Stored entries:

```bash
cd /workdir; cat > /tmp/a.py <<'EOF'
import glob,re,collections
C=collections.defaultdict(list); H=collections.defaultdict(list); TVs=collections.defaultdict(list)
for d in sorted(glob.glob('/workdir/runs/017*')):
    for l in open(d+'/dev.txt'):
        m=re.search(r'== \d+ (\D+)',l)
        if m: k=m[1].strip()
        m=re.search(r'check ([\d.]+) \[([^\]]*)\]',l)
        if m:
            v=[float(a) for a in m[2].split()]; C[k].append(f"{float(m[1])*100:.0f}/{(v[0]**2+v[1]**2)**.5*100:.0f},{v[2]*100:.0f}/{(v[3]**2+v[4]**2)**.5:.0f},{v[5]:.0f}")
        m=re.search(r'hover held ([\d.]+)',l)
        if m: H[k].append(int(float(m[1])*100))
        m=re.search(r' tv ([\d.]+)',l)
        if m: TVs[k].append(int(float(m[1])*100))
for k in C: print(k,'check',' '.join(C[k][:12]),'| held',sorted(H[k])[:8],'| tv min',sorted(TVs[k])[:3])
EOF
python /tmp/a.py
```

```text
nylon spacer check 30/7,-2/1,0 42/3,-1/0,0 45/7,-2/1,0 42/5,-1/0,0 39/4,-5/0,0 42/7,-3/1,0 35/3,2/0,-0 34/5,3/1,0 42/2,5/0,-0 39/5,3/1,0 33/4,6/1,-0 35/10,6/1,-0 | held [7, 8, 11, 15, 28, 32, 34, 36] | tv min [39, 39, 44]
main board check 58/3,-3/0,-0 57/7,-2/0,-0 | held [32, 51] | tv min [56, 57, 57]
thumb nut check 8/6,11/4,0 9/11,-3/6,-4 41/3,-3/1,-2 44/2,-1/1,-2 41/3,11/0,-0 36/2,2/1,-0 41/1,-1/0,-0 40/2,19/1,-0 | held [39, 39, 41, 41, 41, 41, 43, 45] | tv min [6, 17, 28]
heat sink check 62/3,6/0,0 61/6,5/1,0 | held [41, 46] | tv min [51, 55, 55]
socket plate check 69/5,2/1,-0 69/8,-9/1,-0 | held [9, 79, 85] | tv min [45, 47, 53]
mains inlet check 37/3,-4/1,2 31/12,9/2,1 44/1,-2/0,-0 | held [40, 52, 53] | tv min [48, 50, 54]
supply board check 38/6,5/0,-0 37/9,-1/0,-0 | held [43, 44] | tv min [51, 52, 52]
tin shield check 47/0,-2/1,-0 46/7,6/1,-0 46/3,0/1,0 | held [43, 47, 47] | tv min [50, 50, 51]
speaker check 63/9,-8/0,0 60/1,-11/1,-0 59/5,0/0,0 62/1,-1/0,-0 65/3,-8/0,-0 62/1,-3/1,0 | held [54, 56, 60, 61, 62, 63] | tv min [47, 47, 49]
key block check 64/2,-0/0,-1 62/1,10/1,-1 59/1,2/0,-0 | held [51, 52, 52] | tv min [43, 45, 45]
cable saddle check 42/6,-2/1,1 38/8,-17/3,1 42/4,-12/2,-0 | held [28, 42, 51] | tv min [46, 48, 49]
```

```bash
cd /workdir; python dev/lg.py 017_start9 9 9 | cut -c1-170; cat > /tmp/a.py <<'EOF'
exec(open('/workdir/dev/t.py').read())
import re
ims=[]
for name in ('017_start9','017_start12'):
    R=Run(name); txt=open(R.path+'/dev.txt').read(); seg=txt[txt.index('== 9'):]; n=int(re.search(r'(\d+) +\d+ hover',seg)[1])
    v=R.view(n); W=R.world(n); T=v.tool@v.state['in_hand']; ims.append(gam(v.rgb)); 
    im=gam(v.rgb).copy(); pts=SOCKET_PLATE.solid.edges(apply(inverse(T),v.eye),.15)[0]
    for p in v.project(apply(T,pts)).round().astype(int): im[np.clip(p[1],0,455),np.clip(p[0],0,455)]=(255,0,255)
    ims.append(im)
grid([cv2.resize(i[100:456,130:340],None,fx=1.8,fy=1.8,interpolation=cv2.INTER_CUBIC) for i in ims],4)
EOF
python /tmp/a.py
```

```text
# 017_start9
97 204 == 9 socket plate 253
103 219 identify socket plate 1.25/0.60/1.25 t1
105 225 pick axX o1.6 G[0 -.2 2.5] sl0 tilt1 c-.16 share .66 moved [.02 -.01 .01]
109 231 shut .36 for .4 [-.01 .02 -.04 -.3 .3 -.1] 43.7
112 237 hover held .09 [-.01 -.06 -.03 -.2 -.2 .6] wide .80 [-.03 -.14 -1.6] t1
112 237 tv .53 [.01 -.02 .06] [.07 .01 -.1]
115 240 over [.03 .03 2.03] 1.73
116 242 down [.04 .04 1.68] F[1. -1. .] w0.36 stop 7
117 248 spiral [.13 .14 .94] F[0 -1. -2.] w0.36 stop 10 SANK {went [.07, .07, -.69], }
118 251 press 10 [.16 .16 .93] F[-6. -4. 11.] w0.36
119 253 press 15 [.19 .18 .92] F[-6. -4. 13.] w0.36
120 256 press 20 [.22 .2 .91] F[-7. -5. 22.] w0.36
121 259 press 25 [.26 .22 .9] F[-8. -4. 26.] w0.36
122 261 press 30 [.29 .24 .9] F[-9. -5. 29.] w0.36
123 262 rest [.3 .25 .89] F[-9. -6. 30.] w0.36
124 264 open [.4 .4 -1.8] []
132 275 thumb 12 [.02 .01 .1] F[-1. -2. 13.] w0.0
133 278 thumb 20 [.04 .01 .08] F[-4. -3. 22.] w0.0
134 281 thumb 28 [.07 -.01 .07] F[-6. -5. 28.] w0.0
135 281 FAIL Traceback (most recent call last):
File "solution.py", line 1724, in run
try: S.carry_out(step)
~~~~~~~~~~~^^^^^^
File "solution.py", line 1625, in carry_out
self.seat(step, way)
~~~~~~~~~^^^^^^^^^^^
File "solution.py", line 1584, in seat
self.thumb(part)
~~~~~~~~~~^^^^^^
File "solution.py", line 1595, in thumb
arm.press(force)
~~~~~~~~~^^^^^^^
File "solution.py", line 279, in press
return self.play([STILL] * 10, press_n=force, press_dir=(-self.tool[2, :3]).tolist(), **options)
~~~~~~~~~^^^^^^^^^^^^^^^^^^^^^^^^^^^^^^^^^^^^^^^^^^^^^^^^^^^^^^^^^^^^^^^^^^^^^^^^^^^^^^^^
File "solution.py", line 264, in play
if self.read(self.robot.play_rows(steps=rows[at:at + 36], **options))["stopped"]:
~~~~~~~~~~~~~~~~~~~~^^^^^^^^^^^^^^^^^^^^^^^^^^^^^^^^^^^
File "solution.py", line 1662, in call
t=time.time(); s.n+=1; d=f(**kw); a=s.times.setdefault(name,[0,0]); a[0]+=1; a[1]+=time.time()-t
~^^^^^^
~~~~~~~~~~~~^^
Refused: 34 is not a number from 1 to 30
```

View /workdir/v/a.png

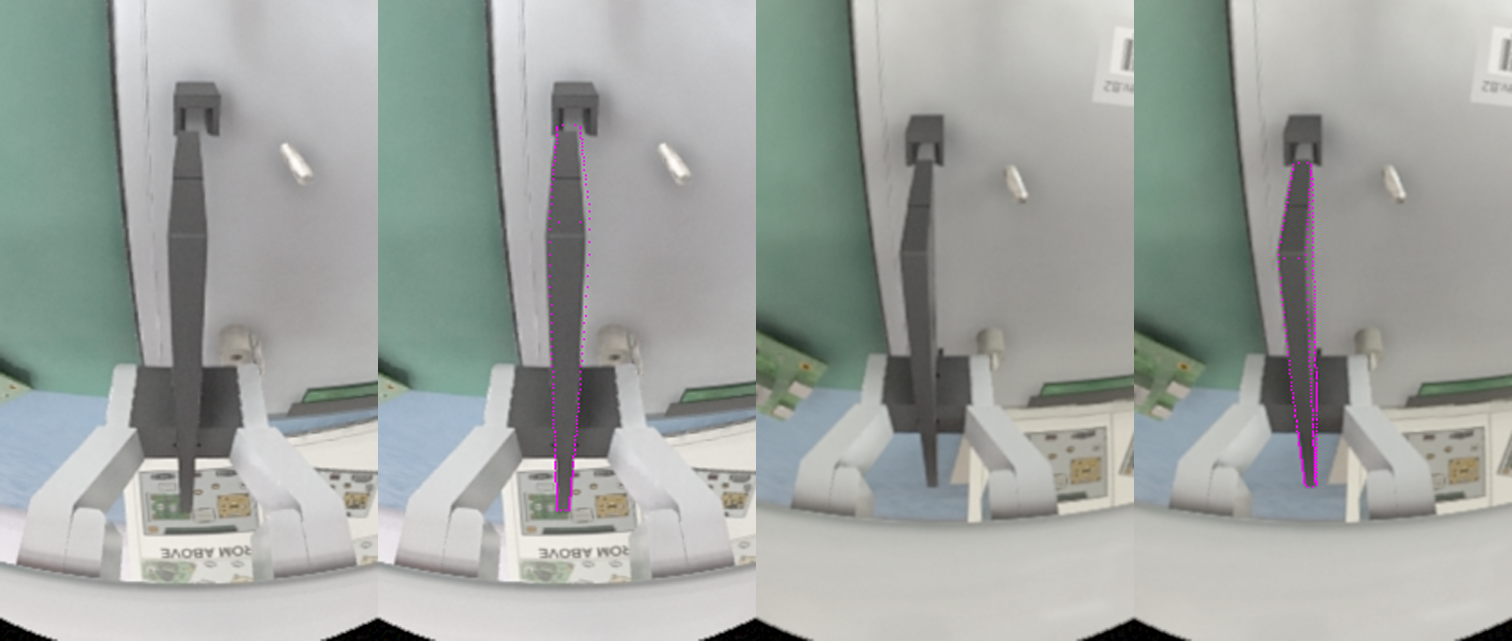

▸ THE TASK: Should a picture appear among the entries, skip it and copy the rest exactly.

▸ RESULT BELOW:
```bash
cd /workdir; cat > /tmp/a.py <<'EOF'
import glob,re,collections
C=collections.defaultdict(list); H=collections.defaultdict(list); TVs=collections.defaultdict(list)
for d in sorted(glob.glob('/workdir/runs/017*')):
    for l in open(d+'/dev.txt'):
        m=re.search(r'== \d+ (\D+)',l)
        if m: k=m[1].strip()
        m=re.search(r'check ([\d.]+) \[([^\]]*)\]',l)
        if m:
            v=[float(a) for a in m[2].split()]; C[k].append(f"{float(m[1])*100:.0f}/{(v[0]**2+v[1]**2)**.5*100:.0f},{v[2]*100:.0f}/{(v[3]**2+v[4]**2)**.5:.0f},{v[5]:.0f}")
        m=re.search(r'hover held ([\d.]+)',l)
        if m: H[k].append(int(float(m[1])*100))
        m=re.search(r' tv ([\d.]+)',l)
        if m: TVs[k].append(int(float(m[1])*100))
for k in C: print(k,'check',' '.join(C[k][:12]),'| held',sorted(H[k])[:8],'| tv min',sorted(TVs[k])[:3])
EOF
python /tmp/a.py
```

```text
nylon spacer check 30/7,-2/1,0 42/3,-1/0,0 45/7,-2/1,0 42/5,-1/0,0 39/4,-5/0,0 42/7,-3/1,0 35/3,2/0,-0 34/5,3/1,0 42/2,5/0,-0 39/5,3/1,0 33/4,6/1,-0 35/10,6/1,-0 | held [7, 8, 11, 15, 28, 32, 34, 36] | tv min [39, 39, 44]
main board check 58/3,-3/0,-0 57/7,-2/0,-0 | held [32, 51] | tv min [56, 57, 57]
thumb nut check 8/6,11/4,0 9/11,-3/6,-4 41/3,-3/1,-2 44/2,-1/1,-2 41/3,11/0,-0 36/2,2/1,-0 41/1,-1/0,-0 40/2,19/1,-0 | held [39, 39, 41, 41, 41, 41, 43, 45] | tv min [6, 17, 28]
heat sink check 62/3,6/0,0 61/6,5/1,0 | held [41, 46] | tv min [51, 55, 55]
socket plate check 69/5,2/1,-0 69/8,-9/1,-0 | held [9, 79, 85] | tv min [45, 47, 53]
mains inlet check 37/3,-4/1,2 31/12,9/2,1 44/1,-2/0,-0 | held [40, 52, 53] | tv min [48, 50, 54]
supply board check 38/6,5/0,-0 37/9,-1/0,-0 | held [43, 44] | tv min [51, 52, 52]
tin shield check 47/0,-2/1,-0 46/7,6/1,-0 46/3,0/1,0 | held [43, 47, 47] | tv min [50, 50, 51]
speaker check 63/9,-8/0,0 60/1,-11/1,-0 59/5,0/0,0 62/1,-1/0,-0 65/3,-8/0,-0 62/1,-3/1,0 | held [54, 56, 60, 61, 62, 63] | tv min [47, 47, 49]
key block check 64/2,-0/0,-1 62/1,10/1,-1 59/1,2/0,-0 | held [51, 52, 52] | tv min [43, 45, 45]
cable saddle check 42/6,-2/1,1 38/8,-17/3,1 42/4,-12/2,-0 | held [28, 42, 51] | tv min [46, 48, 49]
```

```bash
cd /workdir; python dev/lg.py 017_start9 9 9 | cut -c1-170; cat > /tmp/a.py <<'EOF'
exec(open('/workdir/dev/t.py').read())
import re
ims=[]
for name in ('017_start9','017_start12'):
    R=Run(name); txt=open(R.path+'/dev.txt').read(); seg=txt[txt.index('== 9'):]; n=int(re.search(r'(\d+) +\d+ hover',seg)[1])
    v=R.view(n); W=R.world(n); T=v.tool@v.state['in_hand']; ims.append(gam(v.rgb)); 
    im=gam(v.rgb).copy(); pts=SOCKET_PLATE.solid.edges(apply(inverse(T),v.eye),.15)[0]
    for p in v.project(apply(T,pts)).round().astype(int): im[np.clip(p[1],0,455),np.clip(p[0],0,455)]=(255,0,255)
    ims.append(im)
grid([cv2.resize(i[100:456,130:340],None,fx=1.8,fy=1.8,interpolation=cv2.INTER_CUBIC) for i in ims],4)
EOF
python /tmp/a.py
```

```text
# 017_start9
97 204 == 9 socket plate 253
103 219 identify socket plate 1.25/0.60/1.25 t1
105 225 pick axX o1.6 G[0 -.2 2.5] sl0 tilt1 c-.16 share .66 moved [.02 -.01 .01]
109 231 shut .36 for .4 [-.01 .02 -.04 -.3 .3 -.1] 43.7
112 237 hover held .09 [-.01 -.06 -.03 -.2 -.2 .6] wide .80 [-.03 -.14 -1.6] t1
112 237 tv .53 [.01 -.02 .06] [.07 .01 -.1]
115 240 over [.03 .03 2.03] 1.73
116 242 down [.04 .04 1.68] F[1. -1. .] w0.36 stop 7
117 248 spiral [.13 .14 .94] F[0 -1. -2.] w0.36 stop 10 SANK {went [.07, .07, -.69], }
118 251 press 10 [.16 .16 .93] F[-6. -4. 11.] w0.36
119 253 press 15 [.19 .18 .92] F[-6. -4. 13.] w0.36
120 256 press 20 [.22 .2 .91] F[-7. -5. 22.] w0.36
121 259 press 25 [.26 .22 .9] F[-8. -4. 26.] w0.36
122 261 press 30 [.29 .24 .9] F[-9. -5. 29.] w0.36
123 262 rest [.3 .25 .89] F[-9. -6. 30.] w0.36
124 264 open [.4 .4 -1.8] []
132 275 thumb 12 [.02 .01 .1] F[-1. -2. 13.] w0.0
133 278 thumb 20 [.04 .01 .08] F[-4. -3. 22.] w0.0
134 281 thumb 28 [.07 -.01 .07] F[-6. -5. 28.] w0.0
135 281 FAIL Traceback (most recent call last):
File "solution.py", line 1724, in run
try: S.carry_out(step)
~~~~~~~~~~~^^^^^^
File "solution.py", line 1625, in carry_out
self.seat(step, way)
~~~~~~~~~^^^^^^^^^^^
File "solution.py", line 1584, in seat
self.thumb(part)
~~~~~~~~~~^^^^^^
File "solution.py", line 1595, in thumb
arm.press(force)
~~~~~~~~~^^^^^^^
File "solution.py", line 279, in press
return self.play([STILL] * 10, press_n=force, press_dir=(-self.tool[2, :3]).tolist(), **options)
~~~~~~~~~^^^^^^^^^^^^^^^^^^^^^^^^^^^^^^^^^^^^^^^^^^^^^^^^^^^^^^^^^^^^^^^^^^^^^^^^^^^^^^^^
File "solution.py", line 264, in play
if self.read(self.robot.play_rows(steps=rows[at:at + 36], **options))["stopped"]:
~~~~~~~~~~~~~~~~~~~~^^^^^^^^^^^^^^^^^^^^^^^^^^^^^^^^^^^
File "solution.py", line 1662, in call
t=time.time(); s.n+=1; d=f(**kw); a=s.times.setdefault(name,[0,0]); a[0]+=1; a[1]+=time.time()-t
~^^^^^^
~~~~~~~~~~~~^^
Refused: 34 is not a number from 1 to 30
```

View /workdir/v/a.png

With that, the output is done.